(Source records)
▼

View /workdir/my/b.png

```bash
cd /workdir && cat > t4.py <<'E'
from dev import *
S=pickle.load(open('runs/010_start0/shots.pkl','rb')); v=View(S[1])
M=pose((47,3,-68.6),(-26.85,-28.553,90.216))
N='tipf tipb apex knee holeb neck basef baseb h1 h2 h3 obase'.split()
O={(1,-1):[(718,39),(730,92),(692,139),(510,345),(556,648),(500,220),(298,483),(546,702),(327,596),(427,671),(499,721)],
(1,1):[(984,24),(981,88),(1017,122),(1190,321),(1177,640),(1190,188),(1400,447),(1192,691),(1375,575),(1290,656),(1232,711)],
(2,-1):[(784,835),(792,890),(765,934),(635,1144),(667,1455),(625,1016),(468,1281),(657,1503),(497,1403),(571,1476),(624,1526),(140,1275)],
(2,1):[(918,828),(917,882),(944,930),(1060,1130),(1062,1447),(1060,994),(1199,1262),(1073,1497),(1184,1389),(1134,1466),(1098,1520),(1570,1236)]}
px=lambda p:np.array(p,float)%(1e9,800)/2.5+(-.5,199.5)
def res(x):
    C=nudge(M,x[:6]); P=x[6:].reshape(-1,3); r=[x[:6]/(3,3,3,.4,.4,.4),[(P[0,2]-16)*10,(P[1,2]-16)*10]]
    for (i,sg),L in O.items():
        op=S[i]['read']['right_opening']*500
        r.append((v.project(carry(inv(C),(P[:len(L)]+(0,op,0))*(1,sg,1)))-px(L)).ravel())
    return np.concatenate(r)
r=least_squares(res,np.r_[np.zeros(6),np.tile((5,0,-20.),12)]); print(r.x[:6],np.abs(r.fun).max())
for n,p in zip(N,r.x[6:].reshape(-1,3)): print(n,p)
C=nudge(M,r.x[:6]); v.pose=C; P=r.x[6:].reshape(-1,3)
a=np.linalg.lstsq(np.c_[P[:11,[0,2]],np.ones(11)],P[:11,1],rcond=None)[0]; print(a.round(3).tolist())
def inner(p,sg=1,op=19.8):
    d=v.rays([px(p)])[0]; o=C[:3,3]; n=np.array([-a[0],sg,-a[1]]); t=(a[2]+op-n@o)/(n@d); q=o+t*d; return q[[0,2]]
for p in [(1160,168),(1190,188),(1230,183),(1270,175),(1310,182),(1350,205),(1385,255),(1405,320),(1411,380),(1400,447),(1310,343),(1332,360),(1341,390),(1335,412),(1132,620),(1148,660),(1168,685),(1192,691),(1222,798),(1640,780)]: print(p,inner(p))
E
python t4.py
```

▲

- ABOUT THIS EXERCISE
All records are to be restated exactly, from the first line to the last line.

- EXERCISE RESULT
View /workdir/my/b.png

```bash
cd /workdir && cat > t4.py <<'E'
from dev import *
S=pickle.load(open('runs/010_start0/shots.pkl','rb')); v=View(S[1])
M=pose((47,3,-68.6),(-26.85,-28.553,90.216))
N='tipf tipb apex knee holeb neck basef baseb h1 h2 h3 obase'.split()
O={(1,-1):[(718,39),(730,92),(692,139),(510,345),(556,648),(500,220),(298,483),(546,702),(327,596),(427,671),(499,721)],
(1,1):[(984,24),(981,88),(1017,122),(1190,321),(1177,640),(1190,188),(1400,447),(1192,691),(1375,575),(1290,656),(1232,711)],
(2,-1):[(784,835),(792,890),(765,934),(635,1144),(667,1455),(625,1016),(468,1281),(657,1503),(497,1403),(571,1476),(624,1526),(140,1275)],
(2,1):[(918,828),(917,882),(944,930),(1060,1130),(1062,1447),(1060,994),(1199,1262),(1073,1497),(1184,1389),(1134,1466),(1098,1520),(1570,1236)]}
px=lambda p:np.array(p,float)%(1e9,800)/2.5+(-.5,199.5)
def res(x):
    C=nudge(M,x[:6]); P=x[6:].reshape(-1,3); r=[x[:6]/(3,3,3,.4,.4,.4),[(P[0,2]-16)*10,(P[1,2]-16)*10]]
    for (i,sg),L in O.items():
        op=S[i]['read']['right_opening']*500
        r.append((v.project(carry(inv(C),(P[:len(L)]+(0,op,0))*(1,sg,1)))-px(L)).ravel())
    return np.concatenate(r)
r=least_squares(res,np.r_[np.zeros(6),np.tile((5,0,-20.),12)]); print(r.x[:6],np.abs(r.fun).max())
for n,p in zip(N,r.x[6:].reshape(-1,3)): print(n,p)
C=nudge(M,r.x[:6]); v.pose=C; P=r.x[6:].reshape(-1,3)
a=np.linalg.lstsq(np.c_[P[:11,[0,2]],np.ones(11)],P[:11,1],rcond=None)[0]; print(a.round(3).tolist())
def inner(p,sg=1,op=19.8):
    d=v.rays([px(p)])[0]; o=C[:3,3]; n=np.array([-a[0],sg,-a[1]]); t=(a[2]+op-n@o)/(n@d); q=o+t*d; return q[[0,2]]
for p in [(1160,168),(1190,188),(1230,183),(1270,175),(1310,182),(1350,205),(1385,255),(1405,320),(1411,380),(1400,447),(1310,343),(1332,360),(1341,390),(1335,412),(1132,620),(1148,660),(1168,685),(1192,691),(1222,798),(1640,780)]: print(p,inner(p))
E
python t4.py
```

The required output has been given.